Cellular organization of reciprocal patchy networks in layer III of cat visual cortex (area 17).

There is no direct information available concerning the exact spatial characteristics of long-range axons and their relationship with the patchy phenomena observed after extracellular injection of retrograde tracers. In the present study, using the recently introduced neuronal tracer biocytin, we demonstrate by detailed three-dimensional reconstruction of 10 pyramidal cells in layer III, that their clustered axonal terminals form a specific patchy network in layers II and III. The reconstructed network occupied an area of 6.5 x 3.5 mm parallel to the cortical surface elongated in an anteroposterior direction. The average centre-to-centre distance between patches within the network was 1.1 mm. On average, the axonal field of each of the 10 pyramidal cells contained a total of 417 boutons at four to eight distinct sites (patches), and in each patch, an average of 79 boutons was provided by the same cell.
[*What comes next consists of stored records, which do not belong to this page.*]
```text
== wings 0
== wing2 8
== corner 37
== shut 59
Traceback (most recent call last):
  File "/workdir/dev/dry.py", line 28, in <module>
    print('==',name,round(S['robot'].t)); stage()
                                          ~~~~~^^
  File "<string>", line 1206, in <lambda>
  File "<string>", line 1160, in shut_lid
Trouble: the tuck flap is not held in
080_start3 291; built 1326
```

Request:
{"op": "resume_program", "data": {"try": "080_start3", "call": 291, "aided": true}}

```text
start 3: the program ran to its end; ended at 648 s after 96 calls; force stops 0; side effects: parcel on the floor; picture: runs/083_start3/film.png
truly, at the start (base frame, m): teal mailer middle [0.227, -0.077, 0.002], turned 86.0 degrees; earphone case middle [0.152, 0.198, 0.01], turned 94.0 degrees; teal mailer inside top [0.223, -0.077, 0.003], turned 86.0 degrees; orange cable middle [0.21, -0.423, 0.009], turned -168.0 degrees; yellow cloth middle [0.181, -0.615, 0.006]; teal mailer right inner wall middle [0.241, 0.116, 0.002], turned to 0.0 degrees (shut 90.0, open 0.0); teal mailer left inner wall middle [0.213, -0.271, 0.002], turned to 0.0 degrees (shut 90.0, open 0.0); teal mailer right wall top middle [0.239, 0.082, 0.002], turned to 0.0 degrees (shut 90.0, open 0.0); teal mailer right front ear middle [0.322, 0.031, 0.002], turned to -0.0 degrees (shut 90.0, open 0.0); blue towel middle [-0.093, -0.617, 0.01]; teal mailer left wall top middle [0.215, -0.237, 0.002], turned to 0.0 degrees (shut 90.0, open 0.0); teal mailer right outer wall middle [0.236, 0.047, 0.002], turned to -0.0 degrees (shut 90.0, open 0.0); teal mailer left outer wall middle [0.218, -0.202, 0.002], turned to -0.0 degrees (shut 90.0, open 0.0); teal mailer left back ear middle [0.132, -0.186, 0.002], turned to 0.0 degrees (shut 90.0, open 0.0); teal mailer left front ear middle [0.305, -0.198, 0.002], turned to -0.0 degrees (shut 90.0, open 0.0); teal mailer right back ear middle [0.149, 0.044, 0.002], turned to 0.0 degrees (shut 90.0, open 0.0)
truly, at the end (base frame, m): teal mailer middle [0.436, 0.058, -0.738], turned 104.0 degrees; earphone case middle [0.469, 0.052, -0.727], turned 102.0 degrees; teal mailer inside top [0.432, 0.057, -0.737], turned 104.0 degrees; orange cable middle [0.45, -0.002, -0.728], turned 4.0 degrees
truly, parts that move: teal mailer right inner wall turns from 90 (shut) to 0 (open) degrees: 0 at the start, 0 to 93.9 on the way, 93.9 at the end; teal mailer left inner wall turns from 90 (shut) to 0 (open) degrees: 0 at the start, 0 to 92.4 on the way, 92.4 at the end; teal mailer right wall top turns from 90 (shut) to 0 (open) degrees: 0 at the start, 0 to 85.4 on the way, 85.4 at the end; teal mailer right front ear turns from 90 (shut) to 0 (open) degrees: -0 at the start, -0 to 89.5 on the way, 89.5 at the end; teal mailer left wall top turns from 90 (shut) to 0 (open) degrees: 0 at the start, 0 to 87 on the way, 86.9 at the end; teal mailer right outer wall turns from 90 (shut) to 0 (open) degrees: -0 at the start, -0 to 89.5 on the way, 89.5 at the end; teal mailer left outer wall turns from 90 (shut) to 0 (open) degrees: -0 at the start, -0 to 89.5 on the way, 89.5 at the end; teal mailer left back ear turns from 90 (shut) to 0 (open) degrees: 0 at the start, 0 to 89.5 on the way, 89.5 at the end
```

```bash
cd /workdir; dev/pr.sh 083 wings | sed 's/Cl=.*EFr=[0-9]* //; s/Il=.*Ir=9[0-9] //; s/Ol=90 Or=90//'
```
The identified connections between the patches were predominantly reciprocal. Detailed analyses have shown that many pyramidal cells of the network are directly interconnected so that each of them can receive one to four, chiefly axospinous, contacts onto the distal segment of its apical and basal dendrites from the axon of another pyramidal cell belonging to a different patch labelled from the same injection site. We hypothesize that the possible functional role of the network is to link remote sites with similar physiological characteristics, such as orientation preference, supporting the model of Mitchison and Crick [(1982) Proc. natn. Acad. Sci. U.S.A. 79, 3661-3665].